Sebagai elaborasi, meskipun Dirjen PPI sudah menjelaskan dan menyampaikan persetujuan terhadap rencana Menteri Perdagangan tersebut, menurut Kepala Informasi dan Humas Kementerian Kominfo, pihaknya perlu lebih lanjut menjelaskan.

"Kepada masyarakat yang menggunakan layanan seluler tidak perlu panik karena proses menuju rencana pemblokiran IMEI tersebut masih cukup lama dan bisa sekitar 1 tahun berlangsung masa transisi dan sosialisasinya. Untuk itu perlu dilakukan sosialisasi yang intensif. Kepada masyarakat yang merasa menggunakan perangkat yang ilegal dan atau IMEI-nya termasuk yang unligitimated, tetap masih bisa menggunakan hingga 1 tahun ke depan. Meskipun sepakat untuk mengatasi peredaran perdagangan ilegal perangkat telekomunikasi, Kementerian Kominfo sangatconcern dan sangat berhati-hati dengan masalah ini dan itulah perlu dijelaskan lebih lanjut supaya tidak ada pemahaman yang keliru mengingat kini perangkat telekomunikasi tersebut baik yang legal maupun ilegal sudah digunakan oleh berbagai kalangan masyarakat," kata Gatot.

Ditambahkan Gatot, mengingat keberadaan IMEI belum tentu sepenuhnya dipahami oleh sebagian besar pengguna layanan telekomunikasi dan mungkin sejauh ini yang diketahuinya hanya nomer teleponnya saja misalnya, maka sosialisasi intensif harus komprehensif. Sosialisasi ini tidak hanya harus dilakukan oleh kedua kementerian, tetapi juga oleh para penyelenggara telekomunikasi dan vendor telekomunikasi serta berbagai pihak terkait.

"Salah satu cara membedakan asli dan palsunya IMEI di antaranya umumnya terletak pada filmware handled, dus/kotak dan stiker yang tertempel pada tempat baterai perangkat. Perangkat yang palsu pada umumnya tidak akan menampilkan nomor IMEI. Sebaliknya, jika ada IMEI nya, lebih baik dicocokkan dengan dengan dus/kotak untuk mengindari IMEI yang terduplikasi," jelasnya.

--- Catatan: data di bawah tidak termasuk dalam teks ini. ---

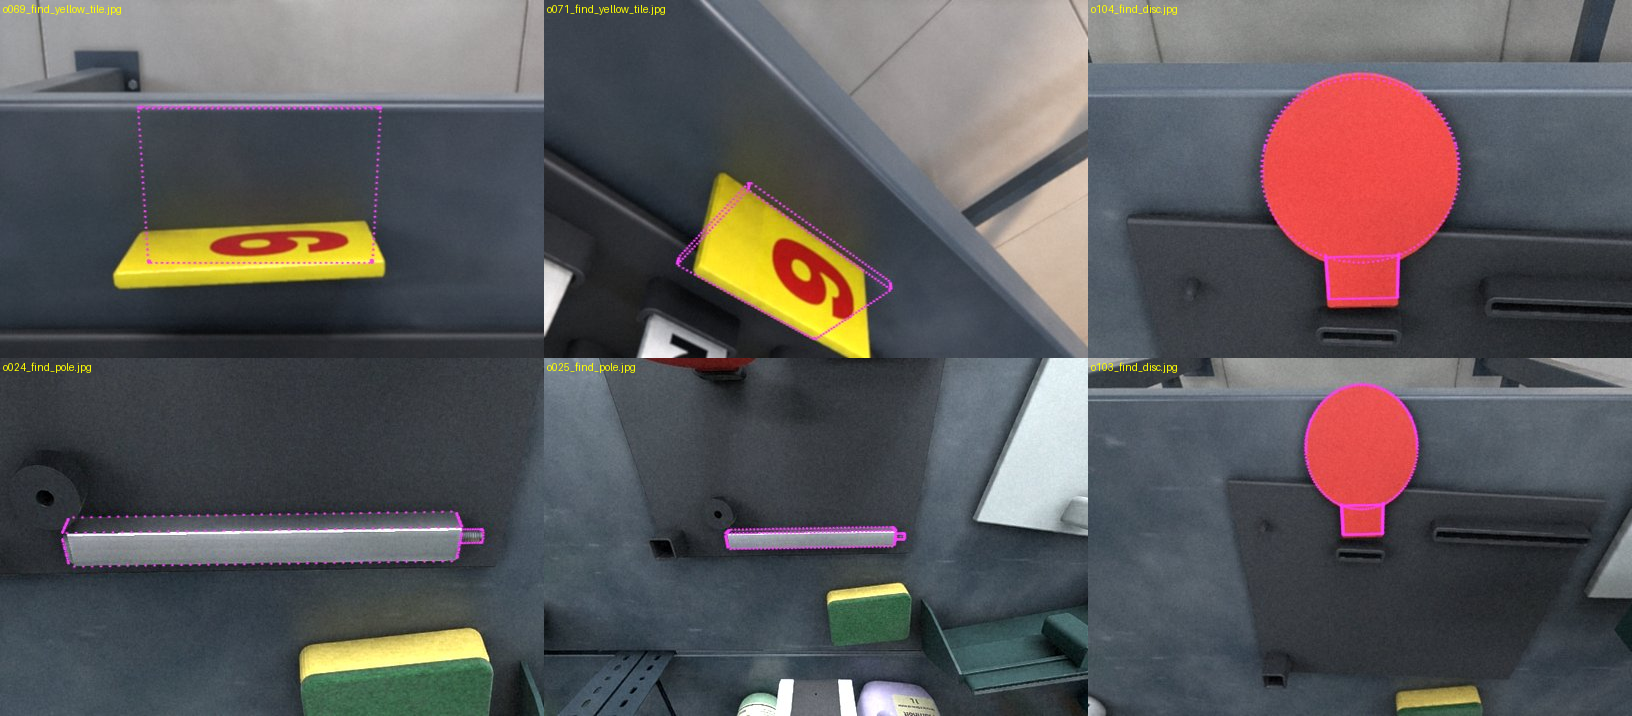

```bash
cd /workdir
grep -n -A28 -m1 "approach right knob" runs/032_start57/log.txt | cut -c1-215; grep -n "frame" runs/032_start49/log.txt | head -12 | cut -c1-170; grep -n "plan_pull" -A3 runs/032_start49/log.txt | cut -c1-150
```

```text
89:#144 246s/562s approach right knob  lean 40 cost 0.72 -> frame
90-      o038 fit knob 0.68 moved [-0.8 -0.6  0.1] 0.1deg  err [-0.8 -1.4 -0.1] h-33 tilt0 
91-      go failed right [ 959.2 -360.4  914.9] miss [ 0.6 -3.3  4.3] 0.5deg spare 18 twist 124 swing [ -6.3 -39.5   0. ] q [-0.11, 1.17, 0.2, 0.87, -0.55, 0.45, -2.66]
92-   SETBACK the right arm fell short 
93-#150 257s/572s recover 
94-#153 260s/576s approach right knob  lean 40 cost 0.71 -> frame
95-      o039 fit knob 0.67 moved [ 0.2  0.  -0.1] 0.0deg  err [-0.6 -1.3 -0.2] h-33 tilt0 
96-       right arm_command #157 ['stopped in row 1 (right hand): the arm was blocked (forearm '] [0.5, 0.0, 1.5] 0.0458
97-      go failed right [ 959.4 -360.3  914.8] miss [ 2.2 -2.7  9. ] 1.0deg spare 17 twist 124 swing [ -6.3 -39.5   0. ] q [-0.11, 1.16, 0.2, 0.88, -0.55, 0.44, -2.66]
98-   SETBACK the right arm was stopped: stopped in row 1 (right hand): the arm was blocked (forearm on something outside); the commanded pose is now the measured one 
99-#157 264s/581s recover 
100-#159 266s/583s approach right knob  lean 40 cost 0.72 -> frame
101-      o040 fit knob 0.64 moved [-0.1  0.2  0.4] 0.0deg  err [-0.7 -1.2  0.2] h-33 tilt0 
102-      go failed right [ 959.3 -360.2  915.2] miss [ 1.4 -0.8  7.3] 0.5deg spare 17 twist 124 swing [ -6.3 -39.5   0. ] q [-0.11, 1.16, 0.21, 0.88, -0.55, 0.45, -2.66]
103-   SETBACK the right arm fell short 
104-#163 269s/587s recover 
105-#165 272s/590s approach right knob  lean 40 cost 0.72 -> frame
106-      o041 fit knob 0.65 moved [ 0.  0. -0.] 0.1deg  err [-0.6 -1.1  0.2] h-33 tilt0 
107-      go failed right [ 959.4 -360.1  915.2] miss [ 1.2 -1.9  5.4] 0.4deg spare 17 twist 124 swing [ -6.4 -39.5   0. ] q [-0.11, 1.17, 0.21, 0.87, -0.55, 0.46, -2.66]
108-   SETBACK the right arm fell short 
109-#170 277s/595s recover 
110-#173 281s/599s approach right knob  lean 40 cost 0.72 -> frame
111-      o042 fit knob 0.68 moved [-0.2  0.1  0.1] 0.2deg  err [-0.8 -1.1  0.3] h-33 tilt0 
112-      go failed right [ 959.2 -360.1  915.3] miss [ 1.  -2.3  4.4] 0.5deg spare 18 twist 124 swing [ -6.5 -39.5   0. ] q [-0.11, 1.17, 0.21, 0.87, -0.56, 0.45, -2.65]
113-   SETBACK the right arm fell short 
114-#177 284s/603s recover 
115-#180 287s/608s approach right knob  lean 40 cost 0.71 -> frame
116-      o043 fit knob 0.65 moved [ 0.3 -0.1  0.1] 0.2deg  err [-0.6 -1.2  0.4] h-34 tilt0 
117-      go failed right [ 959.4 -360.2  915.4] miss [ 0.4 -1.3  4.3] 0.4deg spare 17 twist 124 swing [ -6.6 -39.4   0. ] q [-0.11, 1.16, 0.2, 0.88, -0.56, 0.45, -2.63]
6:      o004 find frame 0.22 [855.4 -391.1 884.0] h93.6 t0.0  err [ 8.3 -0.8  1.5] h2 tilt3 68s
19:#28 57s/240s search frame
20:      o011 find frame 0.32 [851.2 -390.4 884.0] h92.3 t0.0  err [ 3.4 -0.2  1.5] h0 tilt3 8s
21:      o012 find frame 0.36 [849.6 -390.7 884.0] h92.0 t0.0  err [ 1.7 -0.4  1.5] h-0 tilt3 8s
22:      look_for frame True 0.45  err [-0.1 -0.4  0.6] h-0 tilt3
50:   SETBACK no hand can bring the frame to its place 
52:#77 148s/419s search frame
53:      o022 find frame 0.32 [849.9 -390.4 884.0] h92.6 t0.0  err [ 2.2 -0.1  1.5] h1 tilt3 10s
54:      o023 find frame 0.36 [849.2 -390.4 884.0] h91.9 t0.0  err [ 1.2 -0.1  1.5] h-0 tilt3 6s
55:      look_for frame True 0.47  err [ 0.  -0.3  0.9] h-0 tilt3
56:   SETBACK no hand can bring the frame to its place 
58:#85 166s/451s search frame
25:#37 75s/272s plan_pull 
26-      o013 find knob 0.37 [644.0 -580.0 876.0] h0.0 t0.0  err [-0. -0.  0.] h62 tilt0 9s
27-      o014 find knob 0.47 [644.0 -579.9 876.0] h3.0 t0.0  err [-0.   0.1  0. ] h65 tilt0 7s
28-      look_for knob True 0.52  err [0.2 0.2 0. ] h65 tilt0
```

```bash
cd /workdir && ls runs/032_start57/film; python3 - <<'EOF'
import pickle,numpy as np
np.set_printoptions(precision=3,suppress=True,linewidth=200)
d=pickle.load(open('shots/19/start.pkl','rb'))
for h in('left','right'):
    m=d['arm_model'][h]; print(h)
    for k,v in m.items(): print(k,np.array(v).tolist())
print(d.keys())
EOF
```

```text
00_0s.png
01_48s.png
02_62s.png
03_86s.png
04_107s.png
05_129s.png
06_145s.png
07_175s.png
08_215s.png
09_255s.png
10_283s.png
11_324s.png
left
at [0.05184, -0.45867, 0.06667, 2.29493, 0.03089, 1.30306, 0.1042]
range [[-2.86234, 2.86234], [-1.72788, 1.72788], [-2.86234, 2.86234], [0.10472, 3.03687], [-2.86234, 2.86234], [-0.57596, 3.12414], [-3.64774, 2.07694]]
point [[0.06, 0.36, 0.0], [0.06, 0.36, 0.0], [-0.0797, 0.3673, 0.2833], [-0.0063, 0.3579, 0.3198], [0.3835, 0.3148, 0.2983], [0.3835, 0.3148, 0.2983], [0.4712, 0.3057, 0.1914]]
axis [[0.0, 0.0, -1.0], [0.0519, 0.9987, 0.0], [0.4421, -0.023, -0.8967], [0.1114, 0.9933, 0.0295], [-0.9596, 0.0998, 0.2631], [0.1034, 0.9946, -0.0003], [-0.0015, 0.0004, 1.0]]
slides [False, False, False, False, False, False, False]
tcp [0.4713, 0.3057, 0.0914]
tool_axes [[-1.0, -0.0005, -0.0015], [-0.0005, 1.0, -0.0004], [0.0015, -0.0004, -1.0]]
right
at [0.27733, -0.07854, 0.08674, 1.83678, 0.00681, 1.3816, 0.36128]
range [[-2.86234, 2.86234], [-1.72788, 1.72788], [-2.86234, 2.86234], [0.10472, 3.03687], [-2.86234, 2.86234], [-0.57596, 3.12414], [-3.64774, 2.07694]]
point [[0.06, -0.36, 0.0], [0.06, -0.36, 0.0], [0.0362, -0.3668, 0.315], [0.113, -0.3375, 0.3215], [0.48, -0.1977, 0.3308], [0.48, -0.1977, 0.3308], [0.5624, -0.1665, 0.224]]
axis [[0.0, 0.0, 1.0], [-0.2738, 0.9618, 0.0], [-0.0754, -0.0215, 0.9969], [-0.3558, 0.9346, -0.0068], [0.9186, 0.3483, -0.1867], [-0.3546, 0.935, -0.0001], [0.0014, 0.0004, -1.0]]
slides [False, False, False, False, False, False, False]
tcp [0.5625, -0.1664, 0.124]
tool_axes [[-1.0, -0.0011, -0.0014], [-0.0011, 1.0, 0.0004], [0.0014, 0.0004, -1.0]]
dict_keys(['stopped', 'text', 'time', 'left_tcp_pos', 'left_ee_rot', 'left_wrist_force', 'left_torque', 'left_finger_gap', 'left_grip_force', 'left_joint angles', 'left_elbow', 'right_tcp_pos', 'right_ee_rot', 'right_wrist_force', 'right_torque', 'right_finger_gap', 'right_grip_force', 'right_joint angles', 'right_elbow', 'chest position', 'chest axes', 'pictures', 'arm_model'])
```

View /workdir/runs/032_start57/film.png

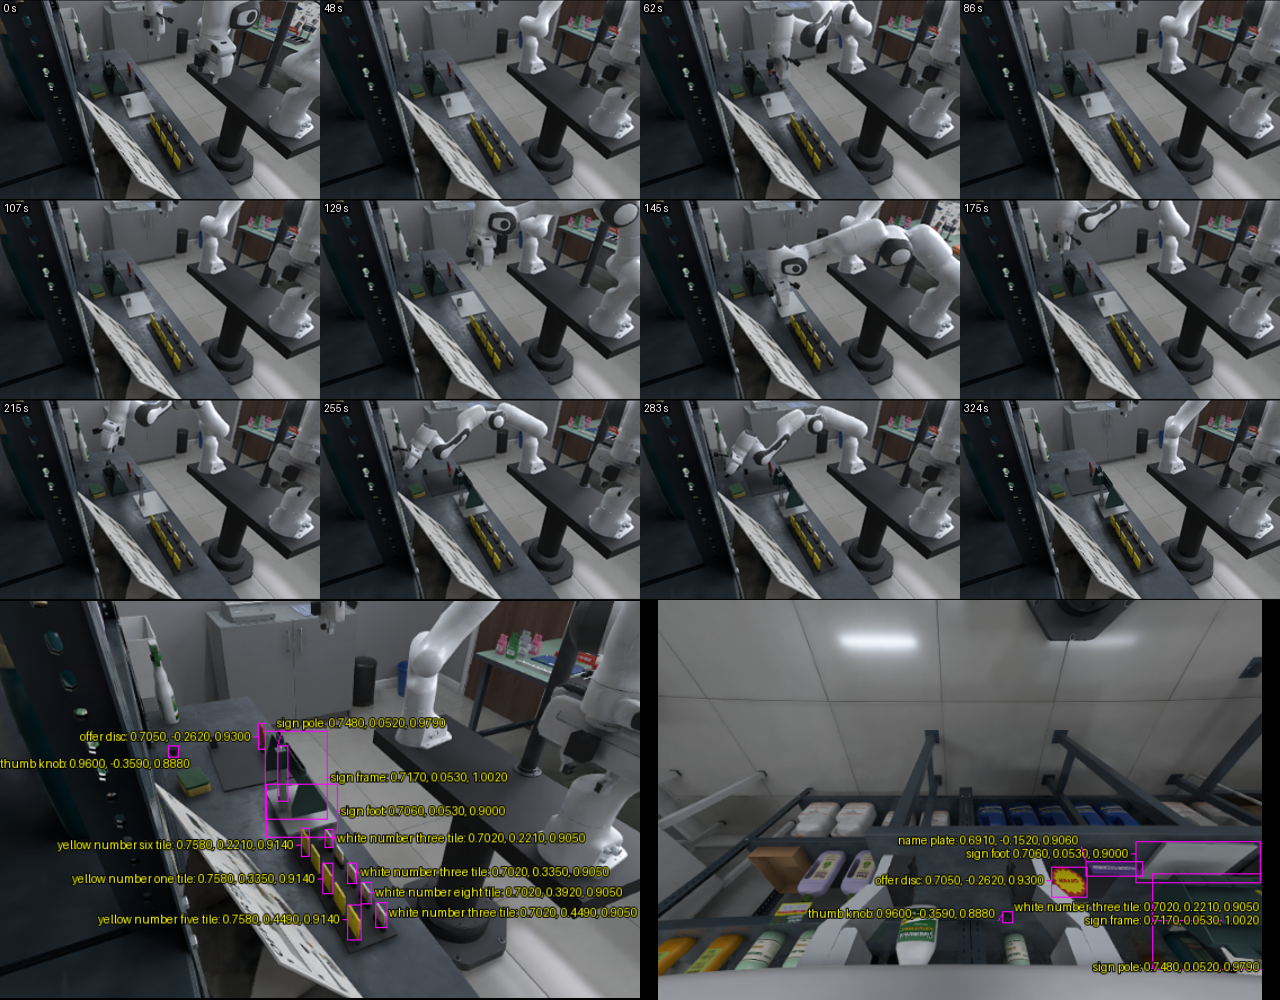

Masalah IMEI bukan satu-satunya cara untuk mengatasi maraknya peredaran black market dari perangkat telekomunikasi, karena Kementerian Kominfo di antaranya juga tetap mewajibkan bagi para vendor, importir dan pabrikan yang akan memperdagangkan perangkat telekomunikasinya untuk harus disertifikasi sesuai dengan yang diatur dalam Peraturan Menteri Kominfo No. 29 Tahun 2008 tentang Sertifikasi Alat dan Perangkat Telekomunikasi, yang kini sedang direvisi. Di samping itu, kegiatan penegakan hukum atau razia di sejumlah setra perdagangan tetap terus digalakkan sebagaimana yang selama ini telah dilakukan.

"Kementerian Kominfo sepakat dengan Kementerian Perdagangan untuk menyusun rencana jangka pendek dan jangka panjang yang konkret serta lebih koordinatif dengan aparat Ditjen Bea Cukai, Kepolisian dan berbagai instansi terkait dengan tujuan untuk meminimalisasi penyelundupan perangkat telekomunikasi. Koordinasi antara Kementerian Perdagangan terhadap berbagai hal terkait dengan regulasi masalah perangkat telekomunikasi sesungguhnya selama ini sudah berlangsung cukup baik dengan tujuan untuk meminimalisasi adanya regulasi yang saling bertentangan. Khusus mengenai masalah IMEI ini memang untuk tingkat pejabat tinggi baru sekali ini dilakukan dan akan terus dikoordinasikan secara lebih intensif," urai Gatot.

Sementara itu, Direktur Lembaga Pengembangan dan Pemberdayaan Masyarakat Informasi (LPPMI) Kamilov Sagala berpendapat, aturan mengenai IMEI akan berpotensi merugikan konsumen. "Ini berpotensi merugikan pengguna. Mengapa? Karena pengguna tidak bisa membedakan mana yang ilegal dan mana yang legal. Kalau pengguna beli ponsel tertentu di mall misalnya, kemudian IMEI nya ilegal, ini siapa yang tanggung jawab?" tegas Kamilov.

Yang perlu dilakukan, kata Mantan Anggota BRTI ini, adalah pengawasan yang ketat di perbatasan dan pintu-pintu masuk agar barang ilegal tidak bisa masuk. "Pernah dalam kasus BlackBerry PIN yang tidak terdaftar di RIM di blok, padahal konsumen tidak tahu mana PIN yang legal dan ilegal. Akhirnya kami (BRTI saat itu–red) berjuang menyelamatkan pengguna. Saatnya Kementerian Perdagangan Kominfo juga bergerak menyelamatkan pengguna, jangan ujung-ujungnya pendapat dari sertifikasi atau otorisasi IMEI saja," sergah Kamilov.